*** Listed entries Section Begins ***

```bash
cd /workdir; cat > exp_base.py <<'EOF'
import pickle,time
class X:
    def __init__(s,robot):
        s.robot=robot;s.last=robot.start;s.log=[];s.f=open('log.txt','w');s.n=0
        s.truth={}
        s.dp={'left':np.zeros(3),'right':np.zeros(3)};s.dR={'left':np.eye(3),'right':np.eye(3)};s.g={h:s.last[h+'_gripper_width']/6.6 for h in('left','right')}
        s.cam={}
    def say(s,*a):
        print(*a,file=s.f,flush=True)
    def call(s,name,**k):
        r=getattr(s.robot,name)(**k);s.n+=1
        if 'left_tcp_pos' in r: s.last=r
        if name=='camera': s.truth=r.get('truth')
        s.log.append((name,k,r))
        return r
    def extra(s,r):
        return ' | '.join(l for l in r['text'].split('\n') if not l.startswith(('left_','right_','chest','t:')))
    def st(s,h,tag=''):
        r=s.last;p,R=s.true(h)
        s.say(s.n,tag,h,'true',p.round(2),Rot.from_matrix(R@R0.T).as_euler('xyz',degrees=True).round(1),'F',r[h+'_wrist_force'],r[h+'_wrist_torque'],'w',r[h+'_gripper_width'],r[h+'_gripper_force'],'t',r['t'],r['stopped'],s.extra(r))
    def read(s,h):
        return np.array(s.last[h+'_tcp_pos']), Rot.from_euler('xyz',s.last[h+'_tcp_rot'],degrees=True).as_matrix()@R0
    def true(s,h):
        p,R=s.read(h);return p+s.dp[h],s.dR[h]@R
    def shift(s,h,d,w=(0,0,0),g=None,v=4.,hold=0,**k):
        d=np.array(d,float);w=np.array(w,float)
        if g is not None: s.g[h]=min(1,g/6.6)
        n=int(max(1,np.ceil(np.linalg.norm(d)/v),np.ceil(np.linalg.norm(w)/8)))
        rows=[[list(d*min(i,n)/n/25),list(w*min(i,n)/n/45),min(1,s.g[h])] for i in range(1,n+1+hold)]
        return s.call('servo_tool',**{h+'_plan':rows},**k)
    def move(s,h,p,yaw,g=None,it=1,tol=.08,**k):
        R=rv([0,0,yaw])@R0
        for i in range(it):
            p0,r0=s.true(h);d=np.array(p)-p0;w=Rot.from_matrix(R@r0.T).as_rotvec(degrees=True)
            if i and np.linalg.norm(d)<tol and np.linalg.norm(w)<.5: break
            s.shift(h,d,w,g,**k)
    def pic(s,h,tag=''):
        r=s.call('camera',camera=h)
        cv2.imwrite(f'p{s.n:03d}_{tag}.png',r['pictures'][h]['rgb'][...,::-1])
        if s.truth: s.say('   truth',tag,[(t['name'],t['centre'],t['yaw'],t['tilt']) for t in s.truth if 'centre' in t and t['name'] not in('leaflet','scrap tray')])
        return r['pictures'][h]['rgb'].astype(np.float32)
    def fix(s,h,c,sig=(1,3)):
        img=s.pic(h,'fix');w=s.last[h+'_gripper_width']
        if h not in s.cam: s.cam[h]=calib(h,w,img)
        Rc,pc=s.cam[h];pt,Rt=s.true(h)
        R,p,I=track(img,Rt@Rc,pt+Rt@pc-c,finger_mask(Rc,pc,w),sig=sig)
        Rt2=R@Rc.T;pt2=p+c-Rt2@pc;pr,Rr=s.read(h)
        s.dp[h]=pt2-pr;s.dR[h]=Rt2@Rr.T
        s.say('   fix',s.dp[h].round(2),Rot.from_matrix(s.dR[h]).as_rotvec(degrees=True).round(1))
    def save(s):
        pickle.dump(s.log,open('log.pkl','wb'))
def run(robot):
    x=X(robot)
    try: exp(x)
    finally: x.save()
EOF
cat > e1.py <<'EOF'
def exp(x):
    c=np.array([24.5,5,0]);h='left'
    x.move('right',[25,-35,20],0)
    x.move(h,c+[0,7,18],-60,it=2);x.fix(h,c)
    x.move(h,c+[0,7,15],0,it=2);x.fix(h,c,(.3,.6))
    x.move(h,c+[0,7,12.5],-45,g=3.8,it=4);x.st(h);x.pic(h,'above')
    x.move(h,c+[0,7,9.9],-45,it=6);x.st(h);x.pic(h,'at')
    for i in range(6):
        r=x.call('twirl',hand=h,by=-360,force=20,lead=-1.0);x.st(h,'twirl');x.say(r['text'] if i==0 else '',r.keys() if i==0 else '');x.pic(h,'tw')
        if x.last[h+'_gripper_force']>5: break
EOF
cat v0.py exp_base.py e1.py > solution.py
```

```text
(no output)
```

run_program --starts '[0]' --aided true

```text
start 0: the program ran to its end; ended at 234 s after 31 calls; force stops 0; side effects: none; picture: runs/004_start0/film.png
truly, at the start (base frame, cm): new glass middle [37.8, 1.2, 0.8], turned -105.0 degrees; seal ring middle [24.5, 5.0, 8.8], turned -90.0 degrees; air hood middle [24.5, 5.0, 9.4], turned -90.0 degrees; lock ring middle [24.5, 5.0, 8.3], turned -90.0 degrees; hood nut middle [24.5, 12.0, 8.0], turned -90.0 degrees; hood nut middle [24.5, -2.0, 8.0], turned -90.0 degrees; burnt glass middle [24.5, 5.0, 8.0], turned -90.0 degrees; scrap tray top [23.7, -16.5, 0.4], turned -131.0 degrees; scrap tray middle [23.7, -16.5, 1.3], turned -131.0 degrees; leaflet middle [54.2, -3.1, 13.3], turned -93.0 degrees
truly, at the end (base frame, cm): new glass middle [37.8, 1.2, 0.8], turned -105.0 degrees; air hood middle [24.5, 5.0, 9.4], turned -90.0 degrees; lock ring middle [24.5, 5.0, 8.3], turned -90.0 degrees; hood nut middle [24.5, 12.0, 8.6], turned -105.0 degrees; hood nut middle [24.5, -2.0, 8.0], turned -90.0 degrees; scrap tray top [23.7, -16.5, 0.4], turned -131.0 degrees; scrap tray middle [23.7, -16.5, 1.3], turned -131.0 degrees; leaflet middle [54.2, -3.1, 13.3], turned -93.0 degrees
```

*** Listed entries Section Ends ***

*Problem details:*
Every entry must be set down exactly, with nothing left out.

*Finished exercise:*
```bash
cd /workdir; cat > exp_base.py <<'EOF'
import pickle,time
class X:
    def __init__(s,robot):
        s.robot=robot;s.last=robot.start;s.log=[];s.f=open('log.txt','w');s.n=0
        s.truth={}
        s.dp={'left':np.zeros(3),'right':np.zeros(3)};s.dR={'left':np.eye(3),'right':np.eye(3)};s.g={h:s.last[h+'_gripper_width']/6.6 for h in('left','right')}
        s.cam={}
    def say(s,*a):
        print(*a,file=s.f,flush=True)
    def call(s,name,**k):
        r=getattr(s.robot,name)(**k);s.n+=1
        if 'left_tcp_pos' in r: s.last=r
        if name=='camera': s.truth=r.get('truth')
        s.log.append((name,k,r))
        return r
    def extra(s,r):
        return ' | '.join(l for l in r['text'].split('\n') if not l.startswith(('left_','right_','chest','t:')))
    def st(s,h,tag=''):
        r=s.last;p,R=s.true(h)
        s.say(s.n,tag,h,'true',p.round(2),Rot.from_matrix(R@R0.T).as_euler('xyz',degrees=True).round(1),'F',r[h+'_wrist_force'],r[h+'_wrist_torque'],'w',r[h+'_gripper_width'],r[h+'_gripper_force'],'t',r['t'],r['stopped'],s.extra(r))
    def read(s,h):
        return np.array(s.last[h+'_tcp_pos']), Rot.from_euler('xyz',s.last[h+'_tcp_rot'],degrees=True).as_matrix()@R0
    def true(s,h):
        p,R=s.read(h);return p+s.dp[h],s.dR[h]@R
    def shift(s,h,d,w=(0,0,0),g=None,v=4.,hold=0,**k):
        d=np.array(d,float);w=np.array(w,float)
        if g is not None: s.g[h]=min(1,g/6.6)
        n=int(max(1,np.ceil(np.linalg.norm(d)/v),np.ceil(np.linalg.norm(w)/8)))
        rows=[[list(d*min(i,n)/n/25),list(w*min(i,n)/n/45),min(1,s.g[h])] for i in range(1,n+1+hold)]
        return s.call('servo_tool',**{h+'_plan':rows},**k)
    def move(s,h,p,yaw,g=None,it=1,tol=.08,**k):
        R=rv([0,0,yaw])@R0
        for i in range(it):
            p0,r0=s.true(h);d=np.array(p)-p0;w=Rot.from_matrix(R@r0.T).as_rotvec(degrees=True)
            if i and np.linalg.norm(d)<tol and np.linalg.norm(w)<.5: break
            s.shift(h,d,w,g,**k)
    def pic(s,h,tag=''):
        r=s.call('camera',camera=h)
        cv2.imwrite(f'p{s.n:03d}_{tag}.png',r['pictures'][h]['rgb'][...,::-1])
        if s.truth: s.say('   truth',tag,[(t['name'],t['centre'],t['yaw'],t['tilt']) for t in s.truth if 'centre' in t and t['name'] not in('leaflet','scrap tray')])
        return r['pictures'][h]['rgb'].astype(np.float32)
    def fix(s,h,c,sig=(1,3)):
        img=s.pic(h,'fix');w=s.last[h+'_gripper_width']
        if h not in s.cam: s.cam[h]=calib(h,w,img)
        Rc,pc=s.cam[h];pt,Rt=s.true(h)
        R,p,I=track(img,Rt@Rc,pt+Rt@pc-c,finger_mask(Rc,pc,w),sig=sig)
        Rt2=R@Rc.T;pt2=p+c-Rt2@pc;pr,Rr=s.read(h)
        s.dp[h]=pt2-pr;s.dR[h]=Rt2@Rr.T
        s.say('   fix',s.dp[h].round(2),Rot.from_matrix(s.dR[h]).as_rotvec(degrees=True).round(1))
    def save(s):
        pickle.dump(s.log,open('log.pkl','wb'))
def run(robot):
    x=X(robot)
    try: exp(x)
    finally: x.save()
EOF
cat > e1.py <<'EOF'
def exp(x):
    c=np.array([24.5,5,0]);h='left'
    x.move('right',[25,-35,20],0)
    x.move(h,c+[0,7,18],-60,it=2);x.fix(h,c)
    x.move(h,c+[0,7,15],0,it=2);x.fix(h,c,(.3,.6))
    x.move(h,c+[0,7,12.5],-45,g=3.8,it=4);x.st(h);x.pic(h,'above')
    x.move(h,c+[0,7,9.9],-45,it=6);x.st(h);x.pic(h,'at')
    for i in range(6):
        r=x.call('twirl',hand=h,by=-360,force=20,lead=-1.0);x.st(h,'twirl');x.say(r['text'] if i==0 else '',r.keys() if i==0 else '');x.pic(h,'tw')
        if x.last[h+'_gripper_force']>5: break
EOF
cat v0.py exp_base.py e1.py > solution.py
```

```text
(no output)
```

run_program --starts '[0]' --aided true

```text
start 0: the program ran to its end; ended at 234 s after 31 calls; force stops 0; side effects: none; picture: runs/004_start0/film.png
truly, at the start (base frame, cm): new glass middle [37.8, 1.2, 0.8], turned -105.0 degrees; seal ring middle [24.5, 5.0, 8.8], turned -90.0 degrees; air hood middle [24.5, 5.0, 9.4], turned -90.0 degrees; lock ring middle [24.5, 5.0, 8.3], turned -90.0 degrees; hood nut middle [24.5, 12.0, 8.0], turned -90.0 degrees; hood nut middle [24.5, -2.0, 8.0], turned -90.0 degrees; burnt glass middle [24.5, 5.0, 8.0], turned -90.0 degrees; scrap tray top [23.7, -16.5, 0.4], turned -131.0 degrees; scrap tray middle [23.7, -16.5, 1.3], turned -131.0 degrees; leaflet middle [54.2, -3.1, 13.3], turned -93.0 degrees
truly, at the end (base frame, cm): new glass middle [37.8, 1.2, 0.8], turned -105.0 degrees; air hood middle [24.5, 5.0, 9.4], turned -90.0 degrees; lock ring middle [24.5, 5.0, 8.3], turned -90.0 degrees; hood nut middle [24.5, 12.0, 8.6], turned -105.0 degrees; hood nut middle [24.5, -2.0, 8.0], turned -90.0 degrees; scrap tray top [23.7, -16.5, 0.4], turned -131.0 degrees; scrap tray middle [23.7, -16.5, 1.3], turned -131.0 degrees; leaflet middle [54.2, -3.1, 13.3], turned -93.0 degrees
```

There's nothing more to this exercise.